Aircraft lessor LCI has further broadened its portfolio with an order for up to 40 Elroy Air Chaparrals – an autonomous vertical take-off and landing (VTOL) cargo aircraft that uses a hybrid-electric powertrain.
Under the deposit-backed agreement, LCI will initially acquire 20 Chaparral aircraft with an option for up to 20 more. No details of the transaction value were revealed, however.
Delivery timelines depend on Elroy Air securing certification for the Chaparral, which will enter flight testing later this year, the company says.
Designed to carry a payload of up to 225kg (500lb) on routes of up to 300nm (555km), the Chaparral uses a turbine-based hybrid-electric powertrain to drive a series of distributed electric motors: eight for lift and four for forward flight.
Goods are carried in a specially designed modular pod that fits under the fuselage.
Better known as a helicopter lessor – although with a small interest in the fixed-wing segment – LCI has already signalled its interest in the advanced air mobility (AAM) market, last year placing an order for up to 125 BETA Technologies ALIA-250 eVTOL utility aircraft.
Jaspal Jandu, chief executive of LCI, says: “The AAM market forms an integral part of LCI’s future growth, and this marks our second commitment in less than 12 months for these innovative and sustainable new aviation systems.
“We see their wide range of applications complementing our existing fleet of modern helicopters and fixed-wing aircraft, enabling us to offer even greater value and choice to operators across the globe.”
Jandu says the deal will “strengthen LCI’s position as a leading provider of leasing, financing and investing solutions for this new and exciting market.”

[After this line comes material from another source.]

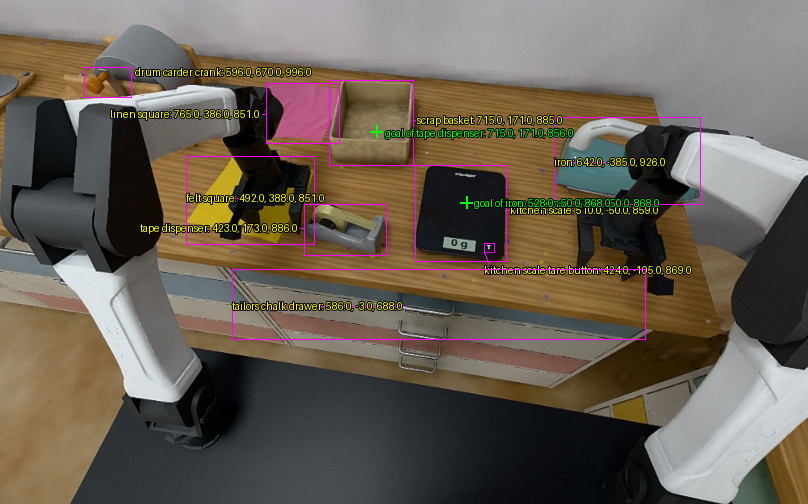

David Merrill, chief executive and co-founder of Elroy Air, adds: “Through our agreement with LCI, the Chaparral will be available for financing - enabling much broader access to the aircraft.”
Elroy Air says it has now secured commitments for more than 900 Chaparral systems worth in excess of $2 billion. Disclosed customers include AYR Logistics (up to 100 units), Bristow Group (100), FedEx, and Mesa Airlines (150). However, the company also holds orders where the buyer has not been revealed.
Ground testing of the Chaparral is to begin shortly at Byron airport in California, around 45 miles (73km) to the east of Elroy Air’s San Francisco headquarters.
Initial tie-down testing will validate the software and hardware of the Chaparral before moving to flight tests later this year, confirms Merrill.
Elroy Air intends to launch operations prior to obtaining US Federal Aviation Administration (FAA) validation, in order “to serve missions and uses that do not require full FAA certification”, says Merrill.
“Alongside this early roll-out phase, we are collaborating with the FAA on type certification and expect to secure type certification and operational certification within the next several years,” he adds.
It sees applications for the Chaparral including disaster relief, firefighting and humanitarian missions, plus middle-mile logistics, “without risk to pilots or the need for airport infrastructure”.
LCI says it is working closely with the manufacturer to introduce the aircraft to customers “as soon as practical”.
While it does not have operators already lined up for the Chaparral, LCI says it has “every confidence” the system will prove popular globally.
“This commitment for the pioneering Chaparral system will enable us to efficiently support mission-critical, remote logistical work and socially responsible humanitarian efforts around the world,” says Jandu.
“It will do so in complement with the wide-ranging capabilities of our existing aviation fleet.”